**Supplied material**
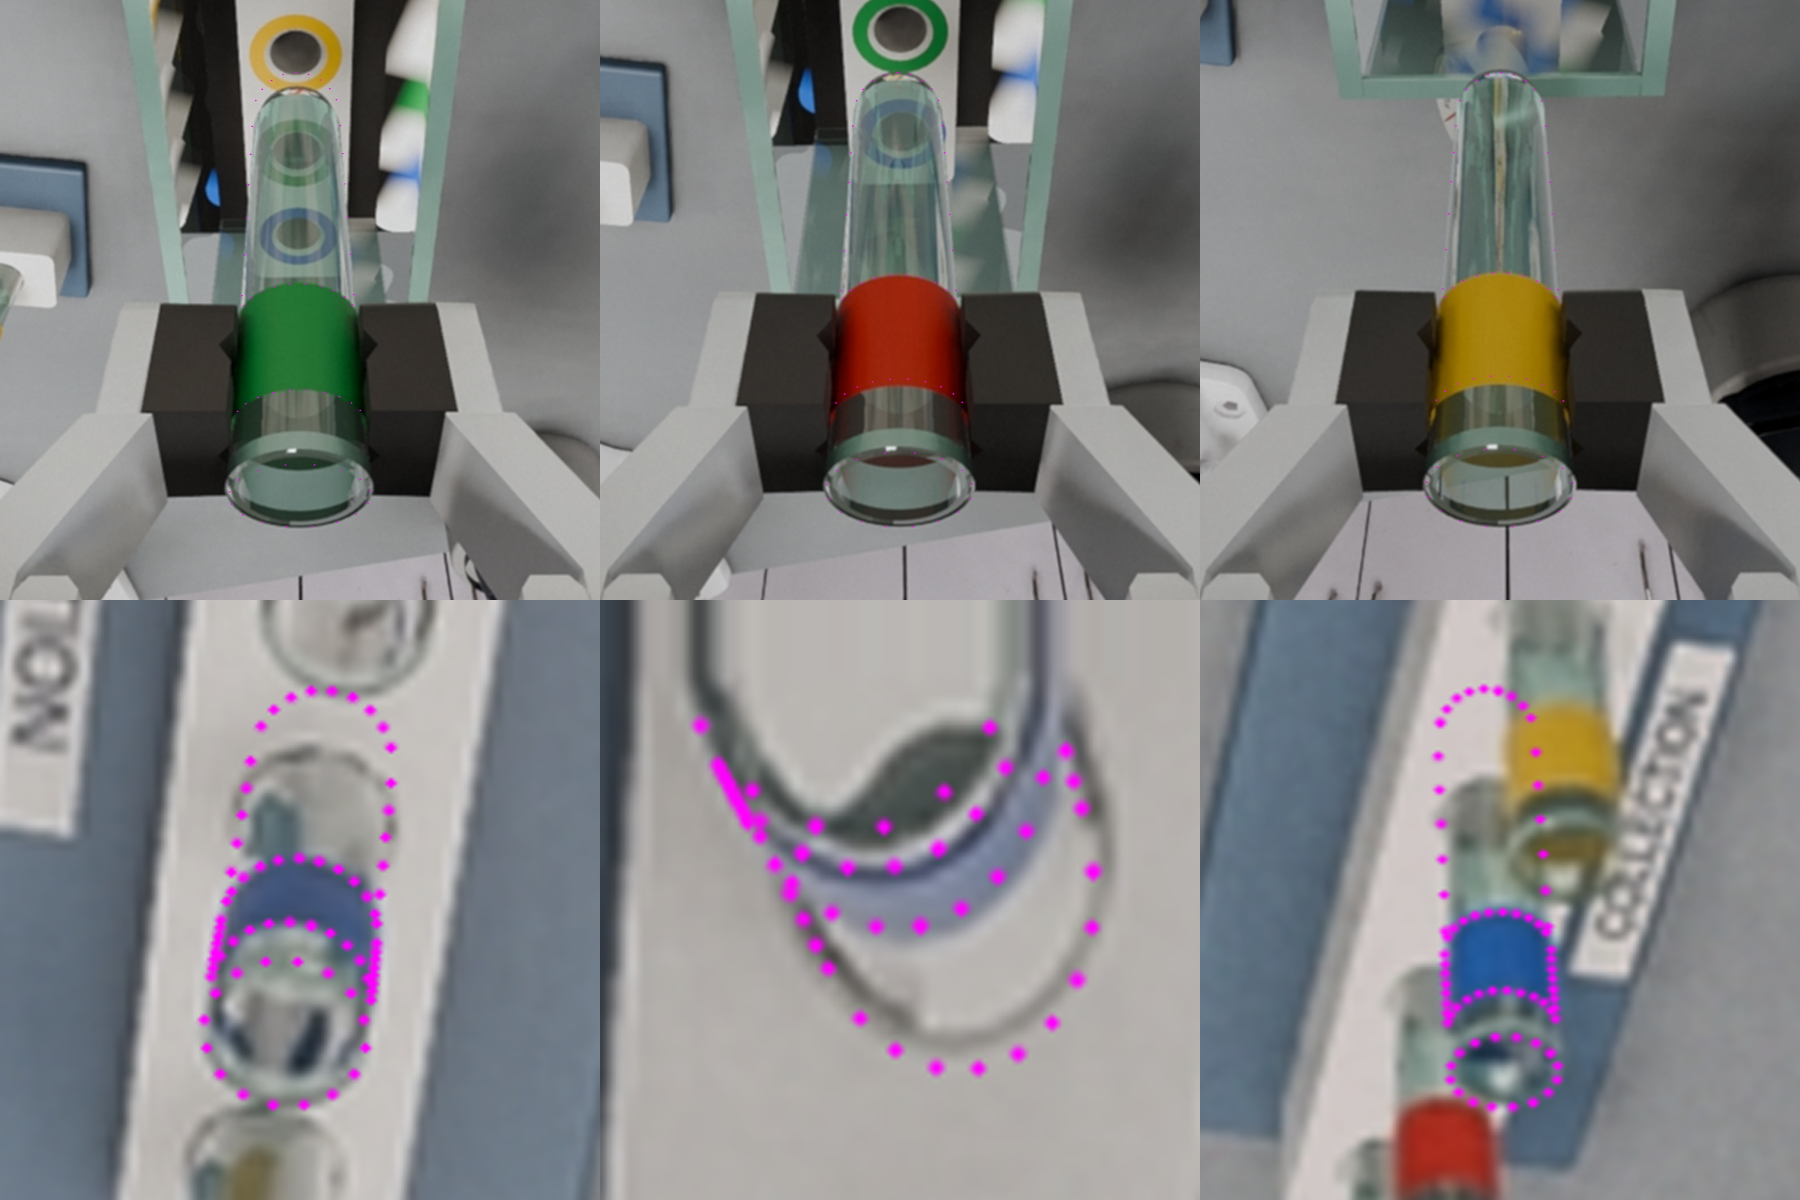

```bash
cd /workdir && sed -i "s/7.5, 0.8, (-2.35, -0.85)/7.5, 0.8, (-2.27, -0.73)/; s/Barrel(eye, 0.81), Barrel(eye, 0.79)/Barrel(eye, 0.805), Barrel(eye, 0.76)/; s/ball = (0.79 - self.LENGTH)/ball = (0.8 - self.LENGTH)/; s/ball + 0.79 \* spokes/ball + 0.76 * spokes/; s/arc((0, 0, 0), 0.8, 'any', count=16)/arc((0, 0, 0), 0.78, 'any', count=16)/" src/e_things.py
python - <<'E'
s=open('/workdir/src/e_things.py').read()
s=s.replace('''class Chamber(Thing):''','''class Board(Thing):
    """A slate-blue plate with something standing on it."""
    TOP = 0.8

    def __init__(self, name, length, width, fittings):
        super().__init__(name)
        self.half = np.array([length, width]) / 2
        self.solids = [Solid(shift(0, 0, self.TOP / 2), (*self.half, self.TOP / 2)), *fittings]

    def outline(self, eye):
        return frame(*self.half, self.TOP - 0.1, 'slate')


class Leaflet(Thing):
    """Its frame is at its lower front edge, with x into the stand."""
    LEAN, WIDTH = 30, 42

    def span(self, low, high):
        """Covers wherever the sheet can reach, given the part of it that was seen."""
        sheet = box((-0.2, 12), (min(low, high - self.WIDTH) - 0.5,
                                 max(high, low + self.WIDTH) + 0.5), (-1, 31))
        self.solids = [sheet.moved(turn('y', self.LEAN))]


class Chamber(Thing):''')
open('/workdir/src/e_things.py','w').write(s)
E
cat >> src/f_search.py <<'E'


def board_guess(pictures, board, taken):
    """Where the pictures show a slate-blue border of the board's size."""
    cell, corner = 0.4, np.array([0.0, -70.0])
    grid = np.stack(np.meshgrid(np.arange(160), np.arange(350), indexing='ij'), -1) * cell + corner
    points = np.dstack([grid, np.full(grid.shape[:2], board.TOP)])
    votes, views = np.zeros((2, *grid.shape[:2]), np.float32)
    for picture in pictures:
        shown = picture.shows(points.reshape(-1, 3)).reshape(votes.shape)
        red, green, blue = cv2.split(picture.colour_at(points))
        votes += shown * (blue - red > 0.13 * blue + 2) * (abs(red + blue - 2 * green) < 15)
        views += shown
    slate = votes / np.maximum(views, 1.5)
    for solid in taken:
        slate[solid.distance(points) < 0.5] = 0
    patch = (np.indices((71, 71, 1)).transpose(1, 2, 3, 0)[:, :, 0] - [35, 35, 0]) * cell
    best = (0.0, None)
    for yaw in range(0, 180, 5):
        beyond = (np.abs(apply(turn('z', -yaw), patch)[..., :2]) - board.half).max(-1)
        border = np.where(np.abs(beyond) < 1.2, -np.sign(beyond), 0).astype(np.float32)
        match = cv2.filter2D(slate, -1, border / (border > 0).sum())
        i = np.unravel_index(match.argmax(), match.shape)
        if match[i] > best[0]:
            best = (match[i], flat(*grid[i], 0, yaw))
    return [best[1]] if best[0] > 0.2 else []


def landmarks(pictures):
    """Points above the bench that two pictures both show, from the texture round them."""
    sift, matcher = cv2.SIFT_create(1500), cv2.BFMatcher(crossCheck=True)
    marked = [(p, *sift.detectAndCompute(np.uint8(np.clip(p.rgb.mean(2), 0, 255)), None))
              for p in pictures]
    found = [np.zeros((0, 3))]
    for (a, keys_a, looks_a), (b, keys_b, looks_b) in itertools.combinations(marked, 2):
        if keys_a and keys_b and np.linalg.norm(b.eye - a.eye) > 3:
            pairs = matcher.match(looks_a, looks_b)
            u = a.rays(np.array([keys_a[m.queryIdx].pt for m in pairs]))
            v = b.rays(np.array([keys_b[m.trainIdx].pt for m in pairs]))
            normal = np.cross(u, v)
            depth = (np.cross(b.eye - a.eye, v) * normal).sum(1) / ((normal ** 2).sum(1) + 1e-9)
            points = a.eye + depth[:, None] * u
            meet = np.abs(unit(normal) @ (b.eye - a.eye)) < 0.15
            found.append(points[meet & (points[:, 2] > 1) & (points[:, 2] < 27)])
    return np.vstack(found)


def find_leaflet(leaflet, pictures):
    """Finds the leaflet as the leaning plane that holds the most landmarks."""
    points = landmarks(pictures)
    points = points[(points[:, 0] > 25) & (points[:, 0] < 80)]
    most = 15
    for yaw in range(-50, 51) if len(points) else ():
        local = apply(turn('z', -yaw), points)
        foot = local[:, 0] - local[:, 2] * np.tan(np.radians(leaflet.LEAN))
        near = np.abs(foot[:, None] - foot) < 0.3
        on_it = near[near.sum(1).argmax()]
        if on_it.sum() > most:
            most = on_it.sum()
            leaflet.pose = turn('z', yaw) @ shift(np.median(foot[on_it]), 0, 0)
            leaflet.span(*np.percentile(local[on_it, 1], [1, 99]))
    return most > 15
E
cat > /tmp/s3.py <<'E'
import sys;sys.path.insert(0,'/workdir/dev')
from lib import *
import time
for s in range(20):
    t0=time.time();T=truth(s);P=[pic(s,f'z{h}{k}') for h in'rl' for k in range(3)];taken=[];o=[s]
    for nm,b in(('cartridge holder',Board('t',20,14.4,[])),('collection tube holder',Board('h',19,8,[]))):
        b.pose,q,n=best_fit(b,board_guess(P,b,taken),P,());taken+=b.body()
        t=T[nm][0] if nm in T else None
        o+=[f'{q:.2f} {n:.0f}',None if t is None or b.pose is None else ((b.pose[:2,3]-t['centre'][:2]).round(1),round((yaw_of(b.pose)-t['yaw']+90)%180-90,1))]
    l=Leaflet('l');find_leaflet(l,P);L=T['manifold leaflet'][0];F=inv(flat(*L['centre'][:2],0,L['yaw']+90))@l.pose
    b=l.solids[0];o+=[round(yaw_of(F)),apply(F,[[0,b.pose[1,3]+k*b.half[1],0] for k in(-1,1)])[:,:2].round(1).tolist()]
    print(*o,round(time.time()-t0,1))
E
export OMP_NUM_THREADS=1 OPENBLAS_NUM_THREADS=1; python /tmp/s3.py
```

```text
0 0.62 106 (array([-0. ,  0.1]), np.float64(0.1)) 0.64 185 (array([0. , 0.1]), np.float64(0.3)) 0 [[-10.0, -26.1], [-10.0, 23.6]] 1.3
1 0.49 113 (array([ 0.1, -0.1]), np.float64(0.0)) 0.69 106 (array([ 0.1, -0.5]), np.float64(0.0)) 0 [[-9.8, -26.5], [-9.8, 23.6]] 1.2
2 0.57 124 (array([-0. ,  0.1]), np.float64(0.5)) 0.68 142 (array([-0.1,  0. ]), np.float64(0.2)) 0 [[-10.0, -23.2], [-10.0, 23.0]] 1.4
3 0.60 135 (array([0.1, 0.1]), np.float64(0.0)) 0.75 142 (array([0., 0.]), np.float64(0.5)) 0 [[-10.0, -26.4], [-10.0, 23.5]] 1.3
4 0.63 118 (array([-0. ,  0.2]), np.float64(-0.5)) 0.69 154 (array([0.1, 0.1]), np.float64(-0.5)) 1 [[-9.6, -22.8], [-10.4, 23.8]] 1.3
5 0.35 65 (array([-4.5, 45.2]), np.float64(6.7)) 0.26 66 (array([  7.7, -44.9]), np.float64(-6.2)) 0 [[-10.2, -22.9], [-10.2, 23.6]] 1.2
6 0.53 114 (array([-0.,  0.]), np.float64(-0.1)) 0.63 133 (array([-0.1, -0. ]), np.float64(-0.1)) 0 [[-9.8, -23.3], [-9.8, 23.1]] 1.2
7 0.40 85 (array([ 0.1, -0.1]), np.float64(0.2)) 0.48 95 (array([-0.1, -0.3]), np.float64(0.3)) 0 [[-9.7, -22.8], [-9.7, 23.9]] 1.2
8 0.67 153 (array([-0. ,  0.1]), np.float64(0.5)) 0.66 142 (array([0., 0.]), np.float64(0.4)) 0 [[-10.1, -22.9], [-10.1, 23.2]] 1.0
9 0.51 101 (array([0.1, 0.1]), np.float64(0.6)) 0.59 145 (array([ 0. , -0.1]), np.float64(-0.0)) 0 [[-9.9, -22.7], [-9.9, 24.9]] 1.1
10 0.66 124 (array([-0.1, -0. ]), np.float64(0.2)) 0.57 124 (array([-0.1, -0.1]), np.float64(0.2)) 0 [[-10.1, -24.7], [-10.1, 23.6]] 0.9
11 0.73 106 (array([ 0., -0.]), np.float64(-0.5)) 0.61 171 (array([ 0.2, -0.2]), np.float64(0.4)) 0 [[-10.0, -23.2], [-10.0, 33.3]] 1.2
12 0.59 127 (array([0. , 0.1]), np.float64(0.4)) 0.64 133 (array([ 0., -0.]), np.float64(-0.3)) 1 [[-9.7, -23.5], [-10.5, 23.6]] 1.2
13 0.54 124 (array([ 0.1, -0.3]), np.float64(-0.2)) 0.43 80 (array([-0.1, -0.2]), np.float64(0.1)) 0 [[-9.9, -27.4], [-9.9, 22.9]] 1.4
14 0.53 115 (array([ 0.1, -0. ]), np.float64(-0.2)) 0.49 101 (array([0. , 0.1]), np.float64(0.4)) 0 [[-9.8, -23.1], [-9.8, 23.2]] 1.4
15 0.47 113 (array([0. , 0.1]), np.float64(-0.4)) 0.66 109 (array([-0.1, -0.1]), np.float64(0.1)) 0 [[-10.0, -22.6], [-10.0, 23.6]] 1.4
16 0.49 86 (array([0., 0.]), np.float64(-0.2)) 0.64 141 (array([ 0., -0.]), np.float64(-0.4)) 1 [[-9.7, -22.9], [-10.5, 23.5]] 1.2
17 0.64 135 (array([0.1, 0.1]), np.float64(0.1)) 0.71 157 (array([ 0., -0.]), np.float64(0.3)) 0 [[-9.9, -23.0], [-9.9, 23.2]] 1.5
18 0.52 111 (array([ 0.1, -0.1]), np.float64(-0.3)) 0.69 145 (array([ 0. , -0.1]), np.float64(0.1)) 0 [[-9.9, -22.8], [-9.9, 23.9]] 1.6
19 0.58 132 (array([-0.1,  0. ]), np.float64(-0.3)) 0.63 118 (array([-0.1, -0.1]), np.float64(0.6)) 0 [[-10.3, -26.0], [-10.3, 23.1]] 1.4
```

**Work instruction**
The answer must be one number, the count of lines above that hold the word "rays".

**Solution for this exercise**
2